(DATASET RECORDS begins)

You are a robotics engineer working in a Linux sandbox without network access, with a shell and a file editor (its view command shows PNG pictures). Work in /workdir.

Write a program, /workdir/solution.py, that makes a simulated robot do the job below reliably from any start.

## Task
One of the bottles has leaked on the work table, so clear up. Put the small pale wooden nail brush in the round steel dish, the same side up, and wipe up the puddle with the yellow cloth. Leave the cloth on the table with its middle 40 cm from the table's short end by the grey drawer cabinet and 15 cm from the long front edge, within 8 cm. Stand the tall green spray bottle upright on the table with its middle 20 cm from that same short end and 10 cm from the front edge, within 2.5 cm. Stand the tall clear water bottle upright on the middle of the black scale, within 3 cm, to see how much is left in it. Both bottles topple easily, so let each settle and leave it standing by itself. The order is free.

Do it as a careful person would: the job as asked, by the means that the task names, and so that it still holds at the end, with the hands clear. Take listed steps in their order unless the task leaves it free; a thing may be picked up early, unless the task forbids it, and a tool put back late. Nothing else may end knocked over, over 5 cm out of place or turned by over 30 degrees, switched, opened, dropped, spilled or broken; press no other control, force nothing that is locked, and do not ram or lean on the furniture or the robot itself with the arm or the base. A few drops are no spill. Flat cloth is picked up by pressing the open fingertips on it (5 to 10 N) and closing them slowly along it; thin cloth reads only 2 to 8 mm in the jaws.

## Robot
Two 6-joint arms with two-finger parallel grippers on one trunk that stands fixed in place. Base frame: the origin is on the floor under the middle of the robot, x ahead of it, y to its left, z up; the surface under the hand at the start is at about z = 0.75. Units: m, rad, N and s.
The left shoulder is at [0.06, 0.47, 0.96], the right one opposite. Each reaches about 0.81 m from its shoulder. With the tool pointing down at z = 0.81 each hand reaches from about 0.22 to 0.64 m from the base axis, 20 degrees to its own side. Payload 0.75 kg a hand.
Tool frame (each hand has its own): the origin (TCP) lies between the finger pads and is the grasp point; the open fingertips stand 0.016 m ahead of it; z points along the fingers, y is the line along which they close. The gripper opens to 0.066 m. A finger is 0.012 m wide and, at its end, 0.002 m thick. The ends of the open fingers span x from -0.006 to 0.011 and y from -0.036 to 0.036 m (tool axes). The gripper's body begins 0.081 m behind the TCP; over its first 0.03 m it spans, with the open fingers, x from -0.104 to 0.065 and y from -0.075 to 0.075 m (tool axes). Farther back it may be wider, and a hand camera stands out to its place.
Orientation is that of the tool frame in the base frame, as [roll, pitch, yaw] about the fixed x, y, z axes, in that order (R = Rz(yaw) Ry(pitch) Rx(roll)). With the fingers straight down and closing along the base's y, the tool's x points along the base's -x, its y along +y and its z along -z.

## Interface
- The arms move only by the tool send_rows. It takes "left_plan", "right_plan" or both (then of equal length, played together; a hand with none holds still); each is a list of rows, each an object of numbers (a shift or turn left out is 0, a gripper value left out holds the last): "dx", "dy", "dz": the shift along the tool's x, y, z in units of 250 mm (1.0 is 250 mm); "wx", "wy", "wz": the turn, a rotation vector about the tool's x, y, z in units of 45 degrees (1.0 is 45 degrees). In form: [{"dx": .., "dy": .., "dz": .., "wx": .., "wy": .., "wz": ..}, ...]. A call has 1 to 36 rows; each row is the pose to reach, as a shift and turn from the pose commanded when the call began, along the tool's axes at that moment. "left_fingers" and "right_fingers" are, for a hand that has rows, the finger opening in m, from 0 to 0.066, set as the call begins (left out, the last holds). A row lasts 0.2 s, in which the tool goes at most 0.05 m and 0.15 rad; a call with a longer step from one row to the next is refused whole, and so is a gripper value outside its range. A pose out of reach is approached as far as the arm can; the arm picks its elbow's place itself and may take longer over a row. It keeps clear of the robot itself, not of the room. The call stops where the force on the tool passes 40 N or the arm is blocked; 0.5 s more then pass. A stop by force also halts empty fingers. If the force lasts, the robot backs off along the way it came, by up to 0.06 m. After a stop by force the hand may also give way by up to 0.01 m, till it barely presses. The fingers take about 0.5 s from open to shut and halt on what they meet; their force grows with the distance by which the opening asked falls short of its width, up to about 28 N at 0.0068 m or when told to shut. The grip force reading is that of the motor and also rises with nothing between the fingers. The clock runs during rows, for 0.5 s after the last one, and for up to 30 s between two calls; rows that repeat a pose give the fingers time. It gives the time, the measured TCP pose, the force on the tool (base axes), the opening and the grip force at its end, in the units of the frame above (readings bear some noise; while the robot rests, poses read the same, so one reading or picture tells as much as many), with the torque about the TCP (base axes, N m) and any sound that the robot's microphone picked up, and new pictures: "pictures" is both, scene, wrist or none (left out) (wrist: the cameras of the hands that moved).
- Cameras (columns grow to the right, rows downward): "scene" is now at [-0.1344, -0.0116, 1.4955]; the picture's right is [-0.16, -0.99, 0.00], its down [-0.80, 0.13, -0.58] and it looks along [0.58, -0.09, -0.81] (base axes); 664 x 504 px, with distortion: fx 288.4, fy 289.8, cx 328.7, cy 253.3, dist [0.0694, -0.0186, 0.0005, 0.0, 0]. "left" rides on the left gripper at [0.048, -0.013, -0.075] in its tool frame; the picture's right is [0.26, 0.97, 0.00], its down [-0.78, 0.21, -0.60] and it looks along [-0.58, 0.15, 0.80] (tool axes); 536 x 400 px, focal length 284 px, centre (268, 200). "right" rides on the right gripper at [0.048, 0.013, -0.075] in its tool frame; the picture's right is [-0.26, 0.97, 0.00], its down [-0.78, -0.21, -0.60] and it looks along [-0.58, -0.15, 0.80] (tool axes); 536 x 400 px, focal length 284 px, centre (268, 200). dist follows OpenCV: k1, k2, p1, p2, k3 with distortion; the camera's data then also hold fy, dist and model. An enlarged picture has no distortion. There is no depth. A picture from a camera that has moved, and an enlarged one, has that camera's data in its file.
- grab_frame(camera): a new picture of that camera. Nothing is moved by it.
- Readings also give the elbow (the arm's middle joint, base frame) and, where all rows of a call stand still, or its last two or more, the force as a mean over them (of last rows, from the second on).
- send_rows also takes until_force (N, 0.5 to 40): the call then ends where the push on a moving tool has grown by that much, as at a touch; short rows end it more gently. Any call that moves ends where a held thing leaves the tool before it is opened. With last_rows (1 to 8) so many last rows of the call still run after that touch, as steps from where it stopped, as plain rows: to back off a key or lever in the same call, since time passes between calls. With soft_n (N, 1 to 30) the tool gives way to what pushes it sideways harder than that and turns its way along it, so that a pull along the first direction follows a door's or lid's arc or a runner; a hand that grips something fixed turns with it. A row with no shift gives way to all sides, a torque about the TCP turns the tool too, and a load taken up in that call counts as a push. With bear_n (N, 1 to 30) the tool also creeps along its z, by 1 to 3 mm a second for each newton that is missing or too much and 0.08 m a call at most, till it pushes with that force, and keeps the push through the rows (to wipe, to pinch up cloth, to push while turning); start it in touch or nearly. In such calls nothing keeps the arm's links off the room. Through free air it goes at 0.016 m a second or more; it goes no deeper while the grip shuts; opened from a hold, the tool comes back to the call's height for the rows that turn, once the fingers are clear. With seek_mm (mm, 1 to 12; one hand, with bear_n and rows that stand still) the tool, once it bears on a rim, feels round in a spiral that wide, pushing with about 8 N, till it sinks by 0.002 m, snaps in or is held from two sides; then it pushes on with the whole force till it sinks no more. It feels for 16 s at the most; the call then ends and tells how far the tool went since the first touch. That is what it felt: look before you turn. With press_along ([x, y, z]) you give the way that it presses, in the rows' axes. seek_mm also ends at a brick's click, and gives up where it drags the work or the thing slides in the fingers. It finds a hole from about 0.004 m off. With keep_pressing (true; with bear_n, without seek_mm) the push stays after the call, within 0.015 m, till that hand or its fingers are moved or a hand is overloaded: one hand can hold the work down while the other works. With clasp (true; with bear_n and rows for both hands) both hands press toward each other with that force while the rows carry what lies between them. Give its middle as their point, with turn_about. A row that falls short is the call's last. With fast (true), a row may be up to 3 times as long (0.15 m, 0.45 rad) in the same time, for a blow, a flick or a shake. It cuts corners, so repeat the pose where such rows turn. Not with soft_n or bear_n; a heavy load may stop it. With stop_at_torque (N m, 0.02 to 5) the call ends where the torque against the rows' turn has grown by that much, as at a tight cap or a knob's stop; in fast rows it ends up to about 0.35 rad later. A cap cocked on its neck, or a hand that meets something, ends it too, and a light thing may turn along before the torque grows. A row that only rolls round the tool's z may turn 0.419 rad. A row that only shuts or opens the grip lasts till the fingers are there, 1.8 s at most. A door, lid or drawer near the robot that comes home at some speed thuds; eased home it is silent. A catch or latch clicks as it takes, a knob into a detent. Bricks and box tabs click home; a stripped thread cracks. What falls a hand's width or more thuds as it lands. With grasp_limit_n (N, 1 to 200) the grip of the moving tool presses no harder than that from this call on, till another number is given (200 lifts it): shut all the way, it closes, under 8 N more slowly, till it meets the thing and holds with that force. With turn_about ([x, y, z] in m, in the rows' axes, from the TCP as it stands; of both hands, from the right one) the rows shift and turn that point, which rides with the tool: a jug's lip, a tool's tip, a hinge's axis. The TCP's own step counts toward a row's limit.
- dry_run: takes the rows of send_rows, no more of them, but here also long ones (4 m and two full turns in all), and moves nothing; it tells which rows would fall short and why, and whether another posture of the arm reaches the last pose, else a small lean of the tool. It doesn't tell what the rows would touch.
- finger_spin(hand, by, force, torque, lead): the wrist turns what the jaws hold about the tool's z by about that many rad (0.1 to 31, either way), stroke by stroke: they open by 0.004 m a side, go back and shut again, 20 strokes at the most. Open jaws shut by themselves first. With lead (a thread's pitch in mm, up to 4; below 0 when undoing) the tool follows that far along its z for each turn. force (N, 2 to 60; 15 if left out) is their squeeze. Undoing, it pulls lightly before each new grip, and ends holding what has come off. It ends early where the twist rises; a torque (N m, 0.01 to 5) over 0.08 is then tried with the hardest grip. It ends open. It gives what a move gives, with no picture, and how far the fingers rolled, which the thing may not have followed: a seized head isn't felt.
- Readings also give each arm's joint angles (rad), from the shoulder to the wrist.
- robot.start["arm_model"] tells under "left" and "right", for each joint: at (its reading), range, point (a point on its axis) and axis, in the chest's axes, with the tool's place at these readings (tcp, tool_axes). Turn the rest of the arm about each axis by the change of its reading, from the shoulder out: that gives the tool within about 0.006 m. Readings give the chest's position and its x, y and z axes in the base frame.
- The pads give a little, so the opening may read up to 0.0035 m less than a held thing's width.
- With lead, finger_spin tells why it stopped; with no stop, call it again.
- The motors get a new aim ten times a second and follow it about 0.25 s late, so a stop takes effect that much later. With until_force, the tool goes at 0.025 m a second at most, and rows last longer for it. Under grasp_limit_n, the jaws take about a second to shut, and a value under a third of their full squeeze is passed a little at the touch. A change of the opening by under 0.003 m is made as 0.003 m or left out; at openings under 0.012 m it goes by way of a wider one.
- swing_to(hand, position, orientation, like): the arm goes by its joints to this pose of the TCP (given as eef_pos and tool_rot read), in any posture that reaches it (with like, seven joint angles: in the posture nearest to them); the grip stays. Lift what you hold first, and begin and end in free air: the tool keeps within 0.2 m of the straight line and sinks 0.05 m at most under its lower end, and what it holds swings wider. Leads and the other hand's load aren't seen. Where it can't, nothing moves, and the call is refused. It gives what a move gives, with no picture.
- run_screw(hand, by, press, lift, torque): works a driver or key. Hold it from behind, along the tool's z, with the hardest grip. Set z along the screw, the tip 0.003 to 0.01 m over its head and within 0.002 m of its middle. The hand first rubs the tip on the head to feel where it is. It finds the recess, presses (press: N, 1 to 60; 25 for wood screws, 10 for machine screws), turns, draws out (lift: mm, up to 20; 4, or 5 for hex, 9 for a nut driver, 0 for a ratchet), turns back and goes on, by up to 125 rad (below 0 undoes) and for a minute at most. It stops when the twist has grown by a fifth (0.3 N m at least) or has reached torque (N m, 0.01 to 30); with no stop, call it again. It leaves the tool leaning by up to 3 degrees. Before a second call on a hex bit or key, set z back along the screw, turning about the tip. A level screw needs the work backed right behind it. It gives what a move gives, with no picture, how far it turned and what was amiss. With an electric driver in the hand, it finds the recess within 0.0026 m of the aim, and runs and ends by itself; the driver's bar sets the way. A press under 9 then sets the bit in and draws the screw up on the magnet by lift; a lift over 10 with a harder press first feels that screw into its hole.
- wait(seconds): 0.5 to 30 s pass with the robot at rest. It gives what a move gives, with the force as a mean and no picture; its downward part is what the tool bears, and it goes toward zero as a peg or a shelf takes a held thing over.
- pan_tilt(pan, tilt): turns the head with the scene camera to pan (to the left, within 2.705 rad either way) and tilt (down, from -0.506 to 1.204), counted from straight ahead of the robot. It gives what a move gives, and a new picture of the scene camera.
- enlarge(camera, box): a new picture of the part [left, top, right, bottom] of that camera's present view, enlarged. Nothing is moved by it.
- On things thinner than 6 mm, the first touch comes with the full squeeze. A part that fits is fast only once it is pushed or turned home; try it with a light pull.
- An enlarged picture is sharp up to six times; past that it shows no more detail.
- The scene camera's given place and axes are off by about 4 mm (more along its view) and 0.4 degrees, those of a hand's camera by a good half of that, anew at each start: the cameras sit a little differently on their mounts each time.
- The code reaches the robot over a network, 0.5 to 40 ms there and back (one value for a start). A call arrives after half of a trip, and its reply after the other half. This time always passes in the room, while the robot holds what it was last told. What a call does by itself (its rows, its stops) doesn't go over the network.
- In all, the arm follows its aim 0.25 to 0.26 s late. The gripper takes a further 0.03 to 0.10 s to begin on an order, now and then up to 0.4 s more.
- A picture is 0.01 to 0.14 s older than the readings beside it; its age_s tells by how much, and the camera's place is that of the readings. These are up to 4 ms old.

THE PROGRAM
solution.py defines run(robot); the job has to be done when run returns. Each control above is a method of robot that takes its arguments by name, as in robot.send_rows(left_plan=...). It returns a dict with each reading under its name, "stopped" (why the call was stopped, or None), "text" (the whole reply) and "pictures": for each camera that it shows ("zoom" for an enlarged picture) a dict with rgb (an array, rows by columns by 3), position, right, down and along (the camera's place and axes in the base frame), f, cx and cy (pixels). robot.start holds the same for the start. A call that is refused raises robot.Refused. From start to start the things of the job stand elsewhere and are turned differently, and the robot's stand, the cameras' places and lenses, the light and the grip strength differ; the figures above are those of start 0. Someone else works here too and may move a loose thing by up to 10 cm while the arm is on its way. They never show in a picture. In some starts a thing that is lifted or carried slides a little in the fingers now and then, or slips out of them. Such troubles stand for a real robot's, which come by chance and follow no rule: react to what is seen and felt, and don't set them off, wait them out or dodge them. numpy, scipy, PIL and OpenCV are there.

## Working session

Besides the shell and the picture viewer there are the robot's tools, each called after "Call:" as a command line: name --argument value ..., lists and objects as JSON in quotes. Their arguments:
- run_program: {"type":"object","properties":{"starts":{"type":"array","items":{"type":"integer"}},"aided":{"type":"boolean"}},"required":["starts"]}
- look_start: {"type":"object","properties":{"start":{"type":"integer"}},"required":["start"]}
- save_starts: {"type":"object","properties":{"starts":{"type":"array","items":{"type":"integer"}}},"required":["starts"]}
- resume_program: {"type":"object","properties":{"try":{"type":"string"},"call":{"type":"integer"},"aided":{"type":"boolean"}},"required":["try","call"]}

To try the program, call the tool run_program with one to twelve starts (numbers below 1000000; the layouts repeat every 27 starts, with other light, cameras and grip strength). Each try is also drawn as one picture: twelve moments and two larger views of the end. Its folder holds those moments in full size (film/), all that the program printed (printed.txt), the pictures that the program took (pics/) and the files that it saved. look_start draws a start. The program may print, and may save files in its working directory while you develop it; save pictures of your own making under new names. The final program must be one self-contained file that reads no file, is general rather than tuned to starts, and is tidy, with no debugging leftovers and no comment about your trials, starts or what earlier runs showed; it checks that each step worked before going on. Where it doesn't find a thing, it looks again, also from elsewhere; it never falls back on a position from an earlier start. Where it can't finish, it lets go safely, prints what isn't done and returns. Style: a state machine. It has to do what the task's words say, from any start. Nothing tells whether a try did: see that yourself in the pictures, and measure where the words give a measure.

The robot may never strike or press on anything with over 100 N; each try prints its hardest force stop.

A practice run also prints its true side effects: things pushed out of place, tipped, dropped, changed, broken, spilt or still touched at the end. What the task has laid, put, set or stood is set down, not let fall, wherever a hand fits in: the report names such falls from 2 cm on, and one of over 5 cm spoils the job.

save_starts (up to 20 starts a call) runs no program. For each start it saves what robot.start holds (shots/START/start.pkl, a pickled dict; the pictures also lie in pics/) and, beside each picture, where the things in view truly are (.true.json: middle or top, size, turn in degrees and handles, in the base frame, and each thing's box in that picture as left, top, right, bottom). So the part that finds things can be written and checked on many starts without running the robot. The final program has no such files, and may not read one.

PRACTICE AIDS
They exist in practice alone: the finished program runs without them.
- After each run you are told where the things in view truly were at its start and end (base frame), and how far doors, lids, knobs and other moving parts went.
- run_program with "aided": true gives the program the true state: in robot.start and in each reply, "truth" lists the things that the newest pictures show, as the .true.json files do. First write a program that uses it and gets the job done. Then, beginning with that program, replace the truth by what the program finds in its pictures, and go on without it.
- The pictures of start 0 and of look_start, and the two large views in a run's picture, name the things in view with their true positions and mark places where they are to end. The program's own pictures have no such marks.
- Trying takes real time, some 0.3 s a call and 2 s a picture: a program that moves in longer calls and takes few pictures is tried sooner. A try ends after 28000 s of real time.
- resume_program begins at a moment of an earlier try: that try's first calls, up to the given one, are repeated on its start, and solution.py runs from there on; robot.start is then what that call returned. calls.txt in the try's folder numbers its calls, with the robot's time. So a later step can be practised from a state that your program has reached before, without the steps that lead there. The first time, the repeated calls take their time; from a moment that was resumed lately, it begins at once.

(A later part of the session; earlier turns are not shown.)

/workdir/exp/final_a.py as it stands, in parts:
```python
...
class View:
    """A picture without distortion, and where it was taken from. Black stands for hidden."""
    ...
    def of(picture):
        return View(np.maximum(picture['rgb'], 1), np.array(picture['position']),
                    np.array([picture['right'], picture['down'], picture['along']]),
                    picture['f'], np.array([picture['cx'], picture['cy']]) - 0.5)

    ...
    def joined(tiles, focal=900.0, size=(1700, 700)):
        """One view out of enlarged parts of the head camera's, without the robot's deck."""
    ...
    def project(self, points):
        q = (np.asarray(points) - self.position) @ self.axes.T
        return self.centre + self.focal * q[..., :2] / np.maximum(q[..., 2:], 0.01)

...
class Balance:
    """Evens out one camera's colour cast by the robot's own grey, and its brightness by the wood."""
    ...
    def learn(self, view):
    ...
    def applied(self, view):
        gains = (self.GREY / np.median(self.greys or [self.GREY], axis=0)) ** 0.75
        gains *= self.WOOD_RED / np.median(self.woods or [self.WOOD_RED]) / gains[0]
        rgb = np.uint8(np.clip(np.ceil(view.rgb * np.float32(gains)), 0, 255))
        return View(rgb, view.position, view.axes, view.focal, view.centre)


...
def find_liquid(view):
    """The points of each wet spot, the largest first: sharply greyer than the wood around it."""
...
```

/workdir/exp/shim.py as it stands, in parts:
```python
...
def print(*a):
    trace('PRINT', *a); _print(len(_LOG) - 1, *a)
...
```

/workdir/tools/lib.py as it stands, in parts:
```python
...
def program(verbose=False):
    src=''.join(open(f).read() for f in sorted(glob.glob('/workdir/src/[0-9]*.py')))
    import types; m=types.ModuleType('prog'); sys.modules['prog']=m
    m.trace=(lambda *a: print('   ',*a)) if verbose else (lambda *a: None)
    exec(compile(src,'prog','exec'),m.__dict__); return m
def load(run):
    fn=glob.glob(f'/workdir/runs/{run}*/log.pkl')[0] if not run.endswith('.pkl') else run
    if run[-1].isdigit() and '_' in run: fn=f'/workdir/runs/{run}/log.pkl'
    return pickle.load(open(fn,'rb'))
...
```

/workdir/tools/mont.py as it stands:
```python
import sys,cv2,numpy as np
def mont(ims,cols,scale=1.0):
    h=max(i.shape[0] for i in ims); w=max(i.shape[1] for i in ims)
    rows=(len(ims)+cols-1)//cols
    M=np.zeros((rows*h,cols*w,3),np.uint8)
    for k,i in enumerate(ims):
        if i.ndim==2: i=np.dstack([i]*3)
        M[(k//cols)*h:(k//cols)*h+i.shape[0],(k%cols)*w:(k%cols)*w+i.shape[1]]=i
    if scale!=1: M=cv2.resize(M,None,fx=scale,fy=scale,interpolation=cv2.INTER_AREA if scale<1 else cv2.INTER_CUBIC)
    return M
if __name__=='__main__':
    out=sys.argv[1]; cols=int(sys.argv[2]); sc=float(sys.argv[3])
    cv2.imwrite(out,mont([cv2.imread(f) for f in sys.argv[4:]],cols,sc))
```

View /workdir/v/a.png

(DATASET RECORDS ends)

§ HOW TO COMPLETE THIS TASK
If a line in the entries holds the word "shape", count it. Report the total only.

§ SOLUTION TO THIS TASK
2